Weighing in 490g for a size large, the hefty-looking Redeemer is on par with its competition.

And despite how it looks overall, the lid isn’t busting out of the UCI’s regulation size boundaries or breaking barriers with its vitals.

“When you create something a bit radical, people are always going to come with guns blazing. They can say whatever they want about it. But we know it’s a fast helmet, and we know it’s a safe helmet, so we’re happy with it,” Sweet Protection design chief Thomas Larsen Røed said Tuesday.

“It’s not the widest, it’s not the longest helmet, it’s not the tallest helmet. It’s just really, really fast and really, really safe.”

No numbers?

Former hour record holder Joss Lowden was involved in the design and test process. (Photo: WordUp Projects)

Uno-X and Sweet Protection are loud in touting the Redeemer as “a new benchmark in aerodynamics” that would “redefine speed.”

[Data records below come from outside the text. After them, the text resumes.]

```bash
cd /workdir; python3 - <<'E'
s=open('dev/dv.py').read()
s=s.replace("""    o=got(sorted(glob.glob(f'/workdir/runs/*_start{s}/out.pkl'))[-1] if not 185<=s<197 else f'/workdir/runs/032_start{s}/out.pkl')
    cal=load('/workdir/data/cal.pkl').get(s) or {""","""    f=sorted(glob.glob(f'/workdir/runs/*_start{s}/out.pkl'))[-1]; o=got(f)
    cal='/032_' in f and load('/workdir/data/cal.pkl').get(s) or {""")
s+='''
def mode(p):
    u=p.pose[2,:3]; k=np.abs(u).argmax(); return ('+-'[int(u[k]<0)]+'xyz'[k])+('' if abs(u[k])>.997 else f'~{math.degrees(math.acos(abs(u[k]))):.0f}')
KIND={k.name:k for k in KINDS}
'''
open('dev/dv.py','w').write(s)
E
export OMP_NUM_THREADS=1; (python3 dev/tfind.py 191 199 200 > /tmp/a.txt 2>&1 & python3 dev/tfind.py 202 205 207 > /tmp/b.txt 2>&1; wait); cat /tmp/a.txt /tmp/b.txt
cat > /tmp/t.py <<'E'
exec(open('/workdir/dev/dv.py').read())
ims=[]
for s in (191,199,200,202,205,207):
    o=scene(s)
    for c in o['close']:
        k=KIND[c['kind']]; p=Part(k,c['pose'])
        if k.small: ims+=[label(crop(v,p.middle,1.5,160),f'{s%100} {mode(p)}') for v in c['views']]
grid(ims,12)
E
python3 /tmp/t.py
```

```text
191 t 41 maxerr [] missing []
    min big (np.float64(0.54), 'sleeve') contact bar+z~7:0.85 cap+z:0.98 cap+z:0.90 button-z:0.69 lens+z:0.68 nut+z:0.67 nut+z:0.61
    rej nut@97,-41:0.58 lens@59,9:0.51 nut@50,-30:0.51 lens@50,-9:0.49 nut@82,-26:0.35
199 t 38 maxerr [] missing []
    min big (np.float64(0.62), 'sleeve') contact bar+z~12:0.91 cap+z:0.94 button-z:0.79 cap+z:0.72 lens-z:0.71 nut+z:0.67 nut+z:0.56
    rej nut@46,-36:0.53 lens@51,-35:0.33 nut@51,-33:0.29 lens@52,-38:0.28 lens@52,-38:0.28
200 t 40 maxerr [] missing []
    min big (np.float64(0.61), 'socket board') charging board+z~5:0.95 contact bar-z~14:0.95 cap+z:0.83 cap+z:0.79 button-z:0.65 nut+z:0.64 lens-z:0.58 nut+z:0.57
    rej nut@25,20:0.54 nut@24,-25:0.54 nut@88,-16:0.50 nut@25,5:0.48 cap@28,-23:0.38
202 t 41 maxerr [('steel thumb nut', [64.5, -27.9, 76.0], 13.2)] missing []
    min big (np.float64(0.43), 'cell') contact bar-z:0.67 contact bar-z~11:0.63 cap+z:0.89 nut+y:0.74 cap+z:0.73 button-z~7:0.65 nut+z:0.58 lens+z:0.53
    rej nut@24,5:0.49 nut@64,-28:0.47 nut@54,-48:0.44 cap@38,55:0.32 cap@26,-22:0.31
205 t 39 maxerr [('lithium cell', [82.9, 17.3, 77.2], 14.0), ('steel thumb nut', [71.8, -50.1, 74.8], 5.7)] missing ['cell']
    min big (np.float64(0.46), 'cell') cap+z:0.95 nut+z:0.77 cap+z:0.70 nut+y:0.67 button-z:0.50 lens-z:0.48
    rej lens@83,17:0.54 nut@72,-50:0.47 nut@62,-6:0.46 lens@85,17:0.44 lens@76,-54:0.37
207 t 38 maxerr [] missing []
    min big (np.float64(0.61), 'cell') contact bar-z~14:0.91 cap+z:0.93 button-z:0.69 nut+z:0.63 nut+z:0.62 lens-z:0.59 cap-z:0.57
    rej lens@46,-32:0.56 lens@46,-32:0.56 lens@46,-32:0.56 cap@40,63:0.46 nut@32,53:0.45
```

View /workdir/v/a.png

Yet the Scandi pairing is reluctant to put numbers on its Star Wars-style design.

“People are tired of hearing about how many watts you save from this that and the other, because it’s so dependent on the protocol. Where do you do the test, what speed you do the test, the yaw angles, the test facilities. So I’m very hesitant on giving exact watt savings, because it depends on the scenario,” Uno-X’s performance expert Casper von Folsach said Tuesday.

“But from the testing and the benchmarking we’ve done against other helmets, I can say without a doubt that this is the helmet I would prefer our team to be riding.”

The Redeemer made its debut at the Volta ao Algarve last month, where Anton Charmig finished best-placed of Team Uno X’s starters at 20th.

The Scandi seven that donned the lid at the Paris-Nice team time trial this week finished 21st of 22 squads.

Look to the TTs of this summer’s Tour de France and Tour de France Femmes to offer Uno-X and its Redeemer headware the ultimate chance for redemption.